The shirts, which would read "What happens at Derby stays at Derby," are too close for the comfort of tourism boosters who zealously guard the popular, and protected, "What happens here, stays here" slogan.

But the most recent dispute prompted discussion among tourism officials, who are fighting at least six similar battles over the slogan, about whether some trademark protection victories are worth the cost of the fight.

"This is not going to be the last of these," said Oscar Goodman, mayor of Las Vegas and chairman of the convention authority's board of directors, of the Derby application. "If it doesn't hurt us, I'm not sure we want to spend the money to stop it."

Legal wrangling over trademarked Las Vegas phrases in the six cases, including one in which the authority is a defendant, have cost $732,123 to date.

At issue Tuesday was a May 2006 application by Michaelle Latas-Wisniewski of Chicago to the U.S. Patent and Trademark Office.

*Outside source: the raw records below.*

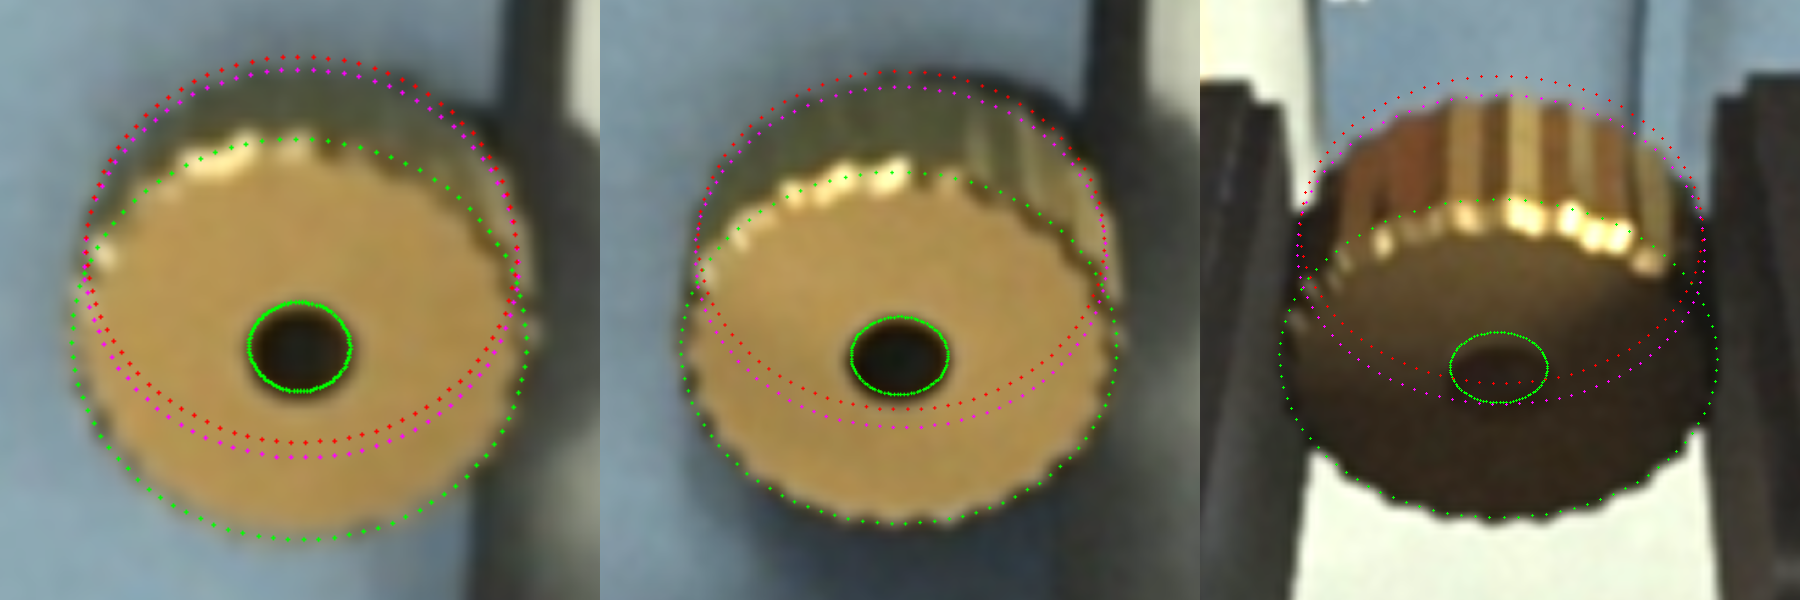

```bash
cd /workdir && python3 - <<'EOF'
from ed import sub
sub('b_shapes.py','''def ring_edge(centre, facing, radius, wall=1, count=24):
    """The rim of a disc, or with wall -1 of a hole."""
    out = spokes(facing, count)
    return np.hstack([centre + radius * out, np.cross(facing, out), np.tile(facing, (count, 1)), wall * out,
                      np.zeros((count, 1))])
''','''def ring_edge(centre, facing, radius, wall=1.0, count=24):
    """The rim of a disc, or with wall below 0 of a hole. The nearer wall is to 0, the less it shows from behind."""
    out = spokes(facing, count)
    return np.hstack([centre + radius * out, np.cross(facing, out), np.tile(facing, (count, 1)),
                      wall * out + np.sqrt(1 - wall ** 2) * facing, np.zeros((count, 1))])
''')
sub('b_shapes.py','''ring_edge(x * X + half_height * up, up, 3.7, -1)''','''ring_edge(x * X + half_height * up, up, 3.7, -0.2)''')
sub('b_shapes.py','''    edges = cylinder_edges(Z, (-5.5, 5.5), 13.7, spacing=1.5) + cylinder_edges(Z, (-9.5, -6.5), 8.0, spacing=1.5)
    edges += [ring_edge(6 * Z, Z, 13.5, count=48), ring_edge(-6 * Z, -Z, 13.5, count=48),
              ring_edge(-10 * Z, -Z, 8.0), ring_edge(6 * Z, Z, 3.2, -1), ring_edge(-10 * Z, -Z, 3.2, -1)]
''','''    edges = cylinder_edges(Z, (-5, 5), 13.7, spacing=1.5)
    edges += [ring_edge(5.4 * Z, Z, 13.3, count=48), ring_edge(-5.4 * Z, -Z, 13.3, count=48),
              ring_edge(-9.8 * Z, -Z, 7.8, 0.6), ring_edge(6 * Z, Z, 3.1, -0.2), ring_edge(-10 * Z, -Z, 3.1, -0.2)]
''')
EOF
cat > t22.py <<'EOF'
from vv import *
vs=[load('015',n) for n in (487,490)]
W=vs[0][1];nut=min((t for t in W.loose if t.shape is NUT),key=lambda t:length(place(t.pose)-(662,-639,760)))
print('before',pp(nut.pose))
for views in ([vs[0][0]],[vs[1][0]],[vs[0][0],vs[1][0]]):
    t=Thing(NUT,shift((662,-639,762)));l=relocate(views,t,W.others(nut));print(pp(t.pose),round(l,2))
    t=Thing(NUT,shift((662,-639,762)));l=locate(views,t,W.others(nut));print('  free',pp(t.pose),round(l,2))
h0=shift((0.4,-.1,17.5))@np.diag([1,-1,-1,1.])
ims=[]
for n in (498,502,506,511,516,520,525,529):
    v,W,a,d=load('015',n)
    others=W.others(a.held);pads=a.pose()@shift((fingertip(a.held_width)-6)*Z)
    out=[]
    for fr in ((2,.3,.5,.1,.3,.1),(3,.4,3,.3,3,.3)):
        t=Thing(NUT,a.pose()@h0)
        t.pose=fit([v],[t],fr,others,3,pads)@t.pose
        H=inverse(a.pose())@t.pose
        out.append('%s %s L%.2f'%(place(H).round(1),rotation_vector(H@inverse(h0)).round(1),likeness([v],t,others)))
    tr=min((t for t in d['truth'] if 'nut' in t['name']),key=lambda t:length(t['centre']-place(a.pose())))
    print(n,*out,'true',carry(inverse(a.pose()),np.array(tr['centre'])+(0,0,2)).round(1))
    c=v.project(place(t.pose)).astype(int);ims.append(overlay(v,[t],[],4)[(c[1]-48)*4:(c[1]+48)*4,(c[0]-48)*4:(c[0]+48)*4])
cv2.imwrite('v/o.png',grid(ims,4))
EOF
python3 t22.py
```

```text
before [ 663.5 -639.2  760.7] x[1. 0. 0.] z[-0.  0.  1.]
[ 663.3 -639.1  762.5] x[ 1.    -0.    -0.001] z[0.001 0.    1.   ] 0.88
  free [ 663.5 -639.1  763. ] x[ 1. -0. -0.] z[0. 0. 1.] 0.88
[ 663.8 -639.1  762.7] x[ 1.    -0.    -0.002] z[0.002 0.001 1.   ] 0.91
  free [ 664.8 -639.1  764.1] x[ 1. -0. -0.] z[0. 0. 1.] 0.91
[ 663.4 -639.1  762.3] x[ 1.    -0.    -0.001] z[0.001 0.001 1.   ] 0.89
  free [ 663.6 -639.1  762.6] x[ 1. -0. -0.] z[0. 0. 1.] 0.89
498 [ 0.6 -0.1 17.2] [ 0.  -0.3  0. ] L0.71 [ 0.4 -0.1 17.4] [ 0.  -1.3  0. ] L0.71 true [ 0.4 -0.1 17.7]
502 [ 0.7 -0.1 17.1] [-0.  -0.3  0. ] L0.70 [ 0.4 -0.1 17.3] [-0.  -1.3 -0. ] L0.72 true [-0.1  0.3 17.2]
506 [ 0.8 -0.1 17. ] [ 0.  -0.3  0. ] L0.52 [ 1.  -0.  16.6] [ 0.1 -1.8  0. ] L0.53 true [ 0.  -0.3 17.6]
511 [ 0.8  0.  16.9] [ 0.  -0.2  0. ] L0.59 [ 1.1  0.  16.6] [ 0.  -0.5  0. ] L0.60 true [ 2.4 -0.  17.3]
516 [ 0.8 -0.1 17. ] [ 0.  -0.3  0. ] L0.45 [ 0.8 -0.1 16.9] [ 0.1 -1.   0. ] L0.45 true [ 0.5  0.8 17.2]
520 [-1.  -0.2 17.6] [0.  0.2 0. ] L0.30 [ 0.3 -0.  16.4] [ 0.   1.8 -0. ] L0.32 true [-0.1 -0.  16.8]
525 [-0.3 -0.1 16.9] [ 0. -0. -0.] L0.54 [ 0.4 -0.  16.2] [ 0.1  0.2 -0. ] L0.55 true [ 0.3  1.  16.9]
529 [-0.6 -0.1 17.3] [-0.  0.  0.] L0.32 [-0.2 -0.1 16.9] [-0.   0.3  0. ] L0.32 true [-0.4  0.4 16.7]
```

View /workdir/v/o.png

The application seeks to trademark the phrase "What happens at Derby Stays at Derby!" for use on hats, T-shirts and novelty buttons, according to a filing by Latas-Wisniewski.

Neither Latas-Wisniewski nor the attorney listed on the application returned a call for comment.

Luke Puschnig, the visitors authority's legal counsel, said the Derby phrase infringes on the tourism group's trademarked phrase, which is attributed with helping to make Las Vegas one of country's the most recognized brands.

"We believe it will create confusion in the marketplace," Puschnig told the authority board.

The Las Vegas phrase made its debut in 2002 and since then more than $131 million has been spent marketing it as a catchy slogan to attract visitors to Southern Nevada, where tourism is a nearly $40 billion annual industry.

But protecting the phrases hasn't been cheap.

A dispute with a California woman, scheduled to go before a judge in Reno April 18, has already cost the authority $623,283.

Last year a judge stopped the woman, Dorothy Tovar of Placerville, Calif., in her attempt to use the phrase "What happens in Vegas, stays in Vegas," on souvenir clothing, including underwear.

"I don't want to be monitoring underwear for the next several years," Goodman said.

The court date next week in Reno is regarding whether Tovar will owe the authority damages over the dispute. The cost of the legal fight rankled authority members who took umbrage with Tovar's use of the phrase and the costly battle.

"Put to a vote, I wouldn't give her a cent," Goodman said.

In another recent dispute, the authority voted to challenge a trademark application by a software company seeking to use the phrase "Only in Vegas," for a video game. The authority argued the video game title would infringe on its trademarked phrase, "Only Vegas."

Puschnig said ignoring trademark applications, even if they seem benign, could be dangerous.

That's because inaction in one case could be used against the authority in future cases, which could dilute the value of trademarked phrase, Puschnig said.

"If we don't fight this one, our argument to dispute dilution may be compromised," he said.